On July 30 Confederate forces under General John McCausland approached the defenseless town of Chambersburg, Pennsylvania. In retaliation for General David Hunter’s tactics in the Shenandoah Valley, McCausland (under Early’s orders) imposed an impossible demand on the citizens of Chambersburg: come up with a cash payout of $500,000 specie in compensation for Hunter’s destruction of VMI and the governor’s mansion, or see their town burned to the ground. Unable to raise the money, and disbelieving the threat as too callous even for men at war, the citizens waited. A reluctant McCausland, on orders from Early, then put the inner city to the torch, leaving only the home of a respected veteran and the Masonic Temple standing. Before the fires subsided, 278 houses, factories, and businesses lay in rubble.
Though later uneasy with his actions, McCausland claimed the work as “fair retaliation” for Hunter’s destruction of VMI (his alma mater). An outraged President Lincoln—who had no qualms about destroying Confederate property—ordered Grant to move on Early, which he did by sending his most trusted general, Philip Sheridan, into the valley with orders to “follow Early to the death.”
As the generals held sway in their relentless grip, the conflict rapidly degenerated into a war of raids on civilian properties in both the North and the South. Years later, Early remained unrepentant. The act was “just” because “retaliation” was part of the “laws of war.” Writing in 1887, Early recalled that it “afforded me no pleasure to subject non-combatants to the rigors of war, but I felt that I had a duty to perform to the people for whose homes I was fighting and I endeavored to perform it, however disagreeable it might be.”
2
Based on this form of just-war theory, fully articulated as well in the North, the way was clear for Southern citizens to celebrate the destruction as just and estimable. In an editorial from the
Charleston Courier,
reprinted by an equally vengeful
New York Times,
the writer asserted: “If our Government is unable to protect their property and the persons of those most dear to them, it should permit them and their comrades to strike avengeful blows, to burn, devastate and destroy.”
3
President Davis also approved of the raid and endorsed subsequent assaults on civilian property, even as this citizens’ war careened increasingly out of control.

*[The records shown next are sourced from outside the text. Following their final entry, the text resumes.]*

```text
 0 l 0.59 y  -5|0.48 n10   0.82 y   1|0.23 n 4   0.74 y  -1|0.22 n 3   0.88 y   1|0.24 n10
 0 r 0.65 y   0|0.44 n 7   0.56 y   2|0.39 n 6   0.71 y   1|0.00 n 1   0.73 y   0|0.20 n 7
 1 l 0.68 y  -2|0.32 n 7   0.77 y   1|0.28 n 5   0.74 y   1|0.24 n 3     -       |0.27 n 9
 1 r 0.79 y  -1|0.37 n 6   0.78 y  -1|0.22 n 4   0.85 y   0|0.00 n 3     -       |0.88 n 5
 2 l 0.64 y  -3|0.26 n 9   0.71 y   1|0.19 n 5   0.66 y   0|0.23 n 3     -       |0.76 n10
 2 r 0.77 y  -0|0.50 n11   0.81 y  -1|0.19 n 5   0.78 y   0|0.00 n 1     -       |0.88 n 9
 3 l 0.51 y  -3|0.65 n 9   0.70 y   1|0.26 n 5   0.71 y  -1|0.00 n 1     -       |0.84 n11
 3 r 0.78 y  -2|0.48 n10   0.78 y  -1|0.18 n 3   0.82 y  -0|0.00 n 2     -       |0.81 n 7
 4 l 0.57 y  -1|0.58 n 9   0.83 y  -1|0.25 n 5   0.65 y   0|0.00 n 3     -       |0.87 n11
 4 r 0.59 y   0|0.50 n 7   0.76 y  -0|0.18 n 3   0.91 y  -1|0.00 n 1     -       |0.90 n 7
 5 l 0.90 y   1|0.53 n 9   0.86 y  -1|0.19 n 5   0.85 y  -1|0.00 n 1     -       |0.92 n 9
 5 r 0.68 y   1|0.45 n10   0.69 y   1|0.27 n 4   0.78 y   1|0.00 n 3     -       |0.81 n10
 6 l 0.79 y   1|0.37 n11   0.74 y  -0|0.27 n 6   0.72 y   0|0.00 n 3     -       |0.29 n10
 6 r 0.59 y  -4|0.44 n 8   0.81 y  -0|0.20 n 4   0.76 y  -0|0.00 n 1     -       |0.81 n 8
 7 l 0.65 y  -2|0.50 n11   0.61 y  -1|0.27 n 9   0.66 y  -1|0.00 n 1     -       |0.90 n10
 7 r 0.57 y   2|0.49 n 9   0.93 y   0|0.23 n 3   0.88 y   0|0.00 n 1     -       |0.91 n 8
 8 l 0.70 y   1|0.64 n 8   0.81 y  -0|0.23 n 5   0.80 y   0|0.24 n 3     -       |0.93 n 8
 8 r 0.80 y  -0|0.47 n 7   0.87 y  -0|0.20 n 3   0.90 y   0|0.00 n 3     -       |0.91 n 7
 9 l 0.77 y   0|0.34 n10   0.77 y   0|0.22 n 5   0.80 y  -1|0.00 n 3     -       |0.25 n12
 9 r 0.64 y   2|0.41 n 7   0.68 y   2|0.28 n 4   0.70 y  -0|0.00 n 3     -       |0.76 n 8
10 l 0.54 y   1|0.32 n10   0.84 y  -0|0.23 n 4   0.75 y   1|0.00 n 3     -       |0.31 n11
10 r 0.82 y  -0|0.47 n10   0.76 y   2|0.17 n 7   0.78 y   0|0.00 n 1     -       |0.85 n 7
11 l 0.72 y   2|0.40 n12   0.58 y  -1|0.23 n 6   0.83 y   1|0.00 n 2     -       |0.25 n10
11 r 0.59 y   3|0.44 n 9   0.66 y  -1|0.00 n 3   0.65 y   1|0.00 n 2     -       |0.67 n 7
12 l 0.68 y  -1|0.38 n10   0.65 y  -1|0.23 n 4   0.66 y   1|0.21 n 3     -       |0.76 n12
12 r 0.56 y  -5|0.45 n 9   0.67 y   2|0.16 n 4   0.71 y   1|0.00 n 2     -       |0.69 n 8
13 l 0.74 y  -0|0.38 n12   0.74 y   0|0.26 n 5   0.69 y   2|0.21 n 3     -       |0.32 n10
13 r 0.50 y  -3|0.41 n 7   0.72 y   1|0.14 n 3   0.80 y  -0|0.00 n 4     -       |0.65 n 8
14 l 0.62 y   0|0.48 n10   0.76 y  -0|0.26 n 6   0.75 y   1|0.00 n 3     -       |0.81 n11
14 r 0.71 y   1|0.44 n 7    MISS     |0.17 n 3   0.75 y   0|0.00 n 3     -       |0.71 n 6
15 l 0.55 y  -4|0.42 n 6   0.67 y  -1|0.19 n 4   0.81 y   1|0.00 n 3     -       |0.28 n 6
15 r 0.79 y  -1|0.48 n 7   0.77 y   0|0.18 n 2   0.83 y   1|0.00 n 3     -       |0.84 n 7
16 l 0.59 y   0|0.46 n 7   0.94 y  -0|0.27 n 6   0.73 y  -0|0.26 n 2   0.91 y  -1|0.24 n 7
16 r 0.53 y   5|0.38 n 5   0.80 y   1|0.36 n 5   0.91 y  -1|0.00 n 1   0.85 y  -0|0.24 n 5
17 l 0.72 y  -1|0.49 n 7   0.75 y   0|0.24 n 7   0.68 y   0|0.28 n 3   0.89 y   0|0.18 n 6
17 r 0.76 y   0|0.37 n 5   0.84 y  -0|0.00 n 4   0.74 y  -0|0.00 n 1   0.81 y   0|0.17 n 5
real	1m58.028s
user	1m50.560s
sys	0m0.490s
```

Predictably, Northern generals responded to Early in kind, continuing the spiral of attacks on civilian property. On August 1 Sheridan assumed command of the newly commissioned forty-three-thousand-man Army of the Shenandoah with Grant’s orders to hunt down Early’s sixteen-thousand-man army: “Wherever the enemy goes let our troops go also.”
4
Grant commanded Sheridan to take all able-bodied men under fifty as “prisoners of war” and to “take all provisions, forages and stock wanted for the use of your command. Such as cannot be consumed, destroy.” Grant’s orders specifically exempted buildings from the swath of destruction, but with no food, the buildings meant little. Still, in Sheridan’s view, this was a sound strategy, both in retaliation for Chambersburg and for civilian demoralization. “Reduction to poverty,” he later claimed “brings prayers for peace more surely and more quickly than does the destruction of human life.”
5
Here, in a nutshell, was the essence of the new Northern strategy of hard war—a strategy that encompassed soldier and civilian alike and that treated all as the “enemy.” For John Emerson Anderson, attached to General Banks’s corps in Tennessee protecting railroad lines, it was appropriate to deal summarily with the “bushwhackers or guerrillas” who attacked innocent civilians in Tennessee: “As they have shown no mercy to their victims they are quietly turned over to the guard with the remark from the presiding officer of the court to take them away to the mountains and not bring them back again.”
6
Generals on both sides liked to talk about the army as the people. When President Davis was considering reinstituting the patrician and socially divisive Society of the Cincinnati, Lee warned him not to: “I think it important to unite as closely as possible the interests of the army with the interests of the citizens. They are one in reality and all for the Country.”
7
But when the people were treated as the army, moral issues arose that none were prepared to recognize.
Critics of retaliatory war were relatively rare when speaking of acts done by their own soldiers, as distinct from acts done to their own by the enemy. With absolute moral right on each side, both possessed a blank check for just retaliation. The prominent exceptions, of course, were Northern Democrats who questioned whether General Hunter had done the things he was accused of and blamed Northern Republicans for pursuing a war in which they got in kind what they deserved. In Chambersburg the Democratic organ, Valley Spirit, blamed Republicans and specifically Horace Greeley (who had criticized the people of Chambersburg for cowardice) for the burning:
The conduct of Mr. Greeley is the more inexcusable for the reason that the burning of Chambersburg was the indirect result of his barbarous teachings. From the very beginning of this war a certain class of fanatical men in the north, of whom Mr. Greeley is chief, have urged a system of warfare against the South totally inconsistent with the civilization of the age. To burn and destroy, lay waste and make desolate the Southern territory was their theory of war. They never seemed to dream of [Confederate] retaliation.
8
When General McClellan received the nomination at the August convention in Chicago, hopes ran high. Democrats no less than Republicans revered generals, and in “Little Mac” they believed they had found the winning formula. But when Peace Democrats demanded a plank for armistice inserted into their platform, they were only one Union victory away from disaster.